Perú: 36 años por un gol, 40 años por una victoria

La selección peruana de futbol posa antes de vencer a Australia 2-0. (Twitter)

Lima, 26 jun .- Algunos juegos pirotécnicos aislados sonaron en el distrito limeño de Chorrillos después de que la selección del Perú derrotó hoy por 2-0 a la de Australia en Rusia y le puso fin a 40 años sin triunfos en un Mundial de fútbol.

“Perú, Perú, Perú”, gritaron voces infantiles en colegios chorrillanos cuando André Carrillo acabó con 36 años sin un gol peruano en un Mundial. Con el agravante de que el último había sido en una goleada por 5-1 aplicada por Polonia en España 1982.

Tras el pitazo final, la alegría se disipó rápido y Chorrillos -el distrito de Paolo Guerrero y de muchas estrellas del fútbol peruano-, regresó a la cotidaneidad, al igual que todo un país que durante meses vibró con una clasificación que no se lograba desde 1982 y a que muchos les parecía inalcanzable.

No hubo hoy desbordes, pero la tranquilidad y el optimismo se notaban tras las pieles. Los medios online no se desgastaron en adjetivos gloriosos, pero fueron unánimes en que la actuación fue digna y que hay un futuro que será aún más promisorio si se logra la continuidad del argentino Ricardo Gareca como técnico.

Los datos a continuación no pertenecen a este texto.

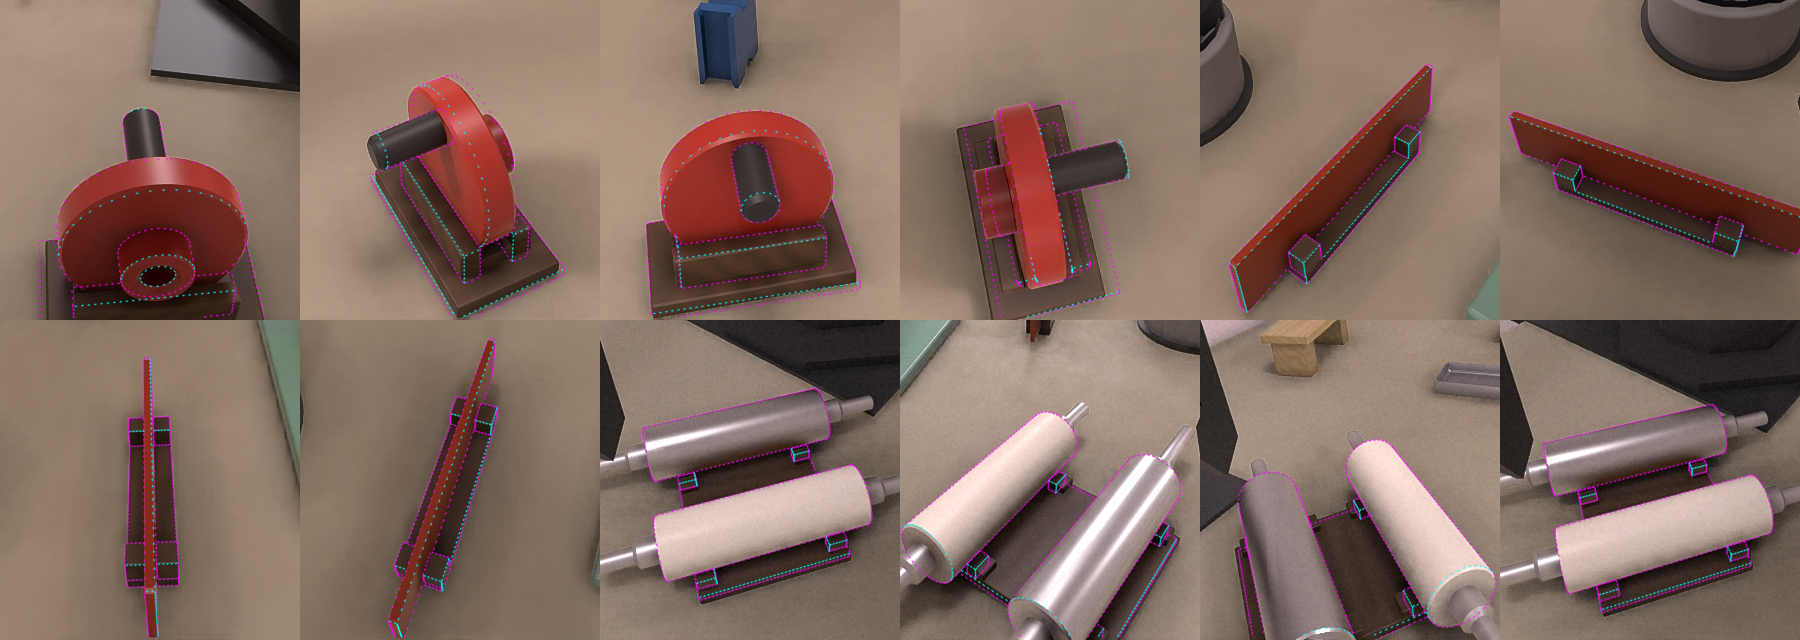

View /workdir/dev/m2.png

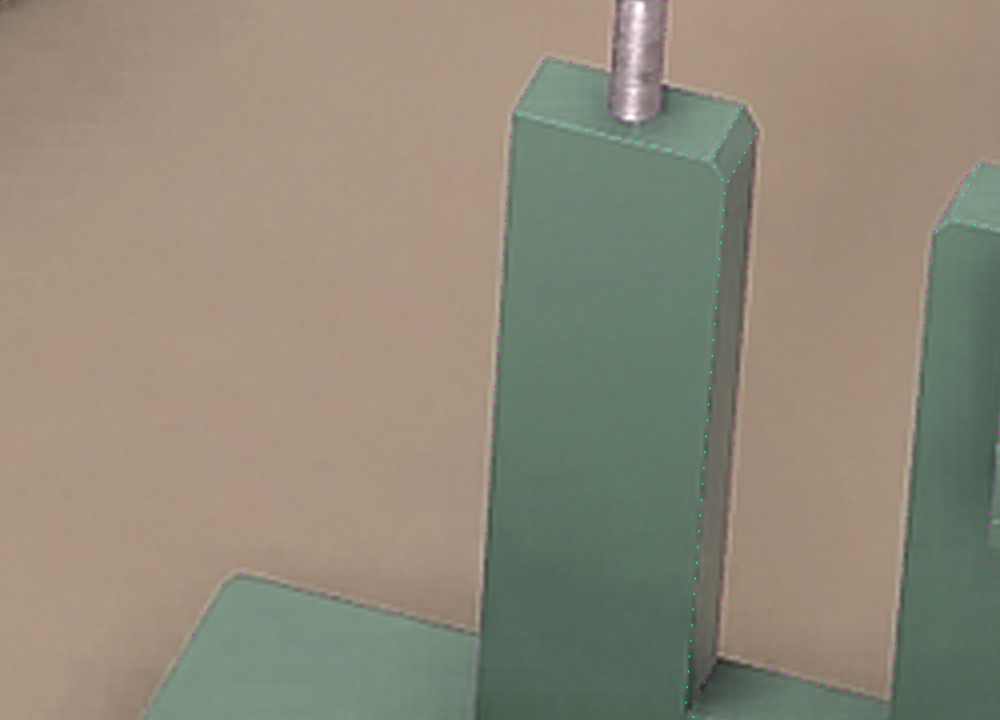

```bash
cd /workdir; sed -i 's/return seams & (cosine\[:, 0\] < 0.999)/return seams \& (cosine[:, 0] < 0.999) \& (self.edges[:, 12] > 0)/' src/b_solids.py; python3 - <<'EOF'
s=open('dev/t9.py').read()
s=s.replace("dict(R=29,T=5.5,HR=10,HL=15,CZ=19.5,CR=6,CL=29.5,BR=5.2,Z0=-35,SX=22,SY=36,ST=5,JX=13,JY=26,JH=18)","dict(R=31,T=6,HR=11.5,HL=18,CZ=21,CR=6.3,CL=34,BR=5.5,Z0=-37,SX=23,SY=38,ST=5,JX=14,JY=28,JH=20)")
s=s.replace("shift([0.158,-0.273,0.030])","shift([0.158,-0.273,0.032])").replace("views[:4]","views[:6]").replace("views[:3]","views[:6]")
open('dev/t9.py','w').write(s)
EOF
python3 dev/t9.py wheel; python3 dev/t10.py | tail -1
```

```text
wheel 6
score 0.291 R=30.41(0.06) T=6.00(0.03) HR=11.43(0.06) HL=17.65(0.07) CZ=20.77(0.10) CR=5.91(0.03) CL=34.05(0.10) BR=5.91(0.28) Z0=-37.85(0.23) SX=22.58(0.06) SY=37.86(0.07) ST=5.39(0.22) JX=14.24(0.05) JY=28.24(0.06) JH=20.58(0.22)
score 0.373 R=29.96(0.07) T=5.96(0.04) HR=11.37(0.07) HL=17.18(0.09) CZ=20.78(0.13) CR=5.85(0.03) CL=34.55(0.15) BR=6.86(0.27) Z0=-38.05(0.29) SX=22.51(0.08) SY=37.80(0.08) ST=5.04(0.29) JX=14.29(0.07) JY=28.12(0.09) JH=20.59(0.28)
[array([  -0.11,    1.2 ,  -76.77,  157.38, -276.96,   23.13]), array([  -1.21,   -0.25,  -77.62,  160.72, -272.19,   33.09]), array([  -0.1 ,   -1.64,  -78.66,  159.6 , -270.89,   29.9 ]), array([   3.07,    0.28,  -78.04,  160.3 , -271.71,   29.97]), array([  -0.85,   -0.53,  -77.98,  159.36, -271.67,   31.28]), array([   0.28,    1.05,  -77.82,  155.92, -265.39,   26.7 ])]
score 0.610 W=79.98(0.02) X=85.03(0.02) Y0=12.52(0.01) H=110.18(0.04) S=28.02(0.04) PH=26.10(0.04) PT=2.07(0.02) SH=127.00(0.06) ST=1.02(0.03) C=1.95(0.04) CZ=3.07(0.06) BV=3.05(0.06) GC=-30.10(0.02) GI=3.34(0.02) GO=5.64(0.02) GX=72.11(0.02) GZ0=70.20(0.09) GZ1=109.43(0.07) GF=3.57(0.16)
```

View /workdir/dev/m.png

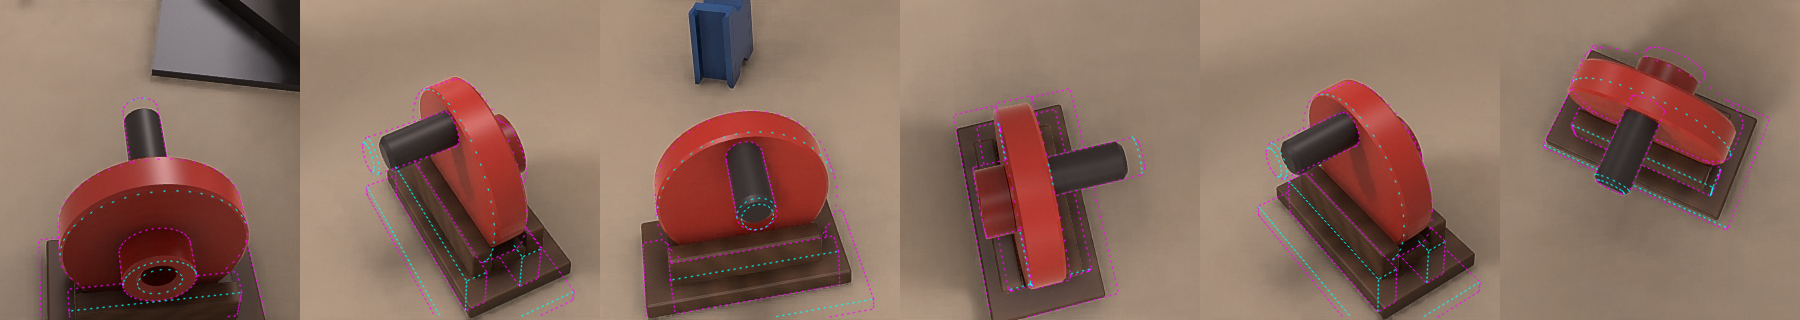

Gareca, que llegó sin mayores pergaminos, sentó las bases de un trabajo a largo plazo, en llave con el nuevo presidente de la Federación, Edwin Oviedo, y con el director general de selecciones, Juan Carlos Oblitas.

La clasificación desató euforia y exceso de optimismo. Tanto, que algunos vaticinaron larga vida en Rusia. La realidad, empero, se empezó a ver en la derrota por 1-0 ante Dinamarca y se tornó más áspera con la caída por al mismo marcador ante Francia, que disipó precozmente cualquier posibilidad de avanzar a octavos.

Pero, más allá de las derrotas, en comentaristas e hinchas quedó la sensación de que se jugaron partidos dignos y de que rivales con mejores pergaminos, sobre todo en el caso de los franceses, tuvieron que exigirse mucho para quedarse con los tres puntos.

Faltaba Australia y sobre todo la sensación de cantar un gol. Carrillo, extremo al que siempre se le criticó la falta de definición, le puso fin a la sequía con un tanto que además lo confirmó como la mejor individualidad del equipo en el Mundial.

Y el 2-0, para no ser menos sentimental, fue de Guerrero, el goleador histórico que por poco no llega a Rusia por un castigo que a todos les sonaba injusto después de que los propios tribunales admitieran que no tuvo intención de doparse.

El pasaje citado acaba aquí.